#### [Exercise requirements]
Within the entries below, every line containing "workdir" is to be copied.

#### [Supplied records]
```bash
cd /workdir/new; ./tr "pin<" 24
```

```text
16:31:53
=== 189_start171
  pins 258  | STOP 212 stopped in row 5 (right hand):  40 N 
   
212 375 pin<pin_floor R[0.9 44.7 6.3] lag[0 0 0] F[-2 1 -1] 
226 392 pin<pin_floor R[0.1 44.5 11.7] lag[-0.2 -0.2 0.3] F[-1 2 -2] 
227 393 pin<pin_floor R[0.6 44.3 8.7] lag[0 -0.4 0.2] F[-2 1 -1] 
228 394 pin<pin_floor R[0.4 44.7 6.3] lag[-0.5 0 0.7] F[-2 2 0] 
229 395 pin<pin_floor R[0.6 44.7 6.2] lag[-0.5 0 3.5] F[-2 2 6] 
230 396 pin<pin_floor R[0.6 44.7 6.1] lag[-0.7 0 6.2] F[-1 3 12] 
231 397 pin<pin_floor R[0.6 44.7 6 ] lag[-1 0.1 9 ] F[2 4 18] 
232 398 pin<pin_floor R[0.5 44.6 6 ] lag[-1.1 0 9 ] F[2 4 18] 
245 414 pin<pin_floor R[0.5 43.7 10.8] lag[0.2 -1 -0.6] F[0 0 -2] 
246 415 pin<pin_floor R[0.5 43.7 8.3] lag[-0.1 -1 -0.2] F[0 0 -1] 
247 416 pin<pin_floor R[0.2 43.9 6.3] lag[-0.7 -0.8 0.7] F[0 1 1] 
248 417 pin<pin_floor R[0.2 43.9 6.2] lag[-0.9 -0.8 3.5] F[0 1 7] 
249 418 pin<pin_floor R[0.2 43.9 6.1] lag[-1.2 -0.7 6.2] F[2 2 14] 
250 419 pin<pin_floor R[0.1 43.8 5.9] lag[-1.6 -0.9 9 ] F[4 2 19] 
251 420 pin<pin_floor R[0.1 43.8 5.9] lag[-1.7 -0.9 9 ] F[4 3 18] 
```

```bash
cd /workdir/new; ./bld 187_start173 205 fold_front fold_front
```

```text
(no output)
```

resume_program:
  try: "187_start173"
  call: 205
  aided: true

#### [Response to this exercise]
cd /workdir/new; ./tr "pin<" 24
cd /workdir/new; ./bld 187_start173 205 fold_front fold_front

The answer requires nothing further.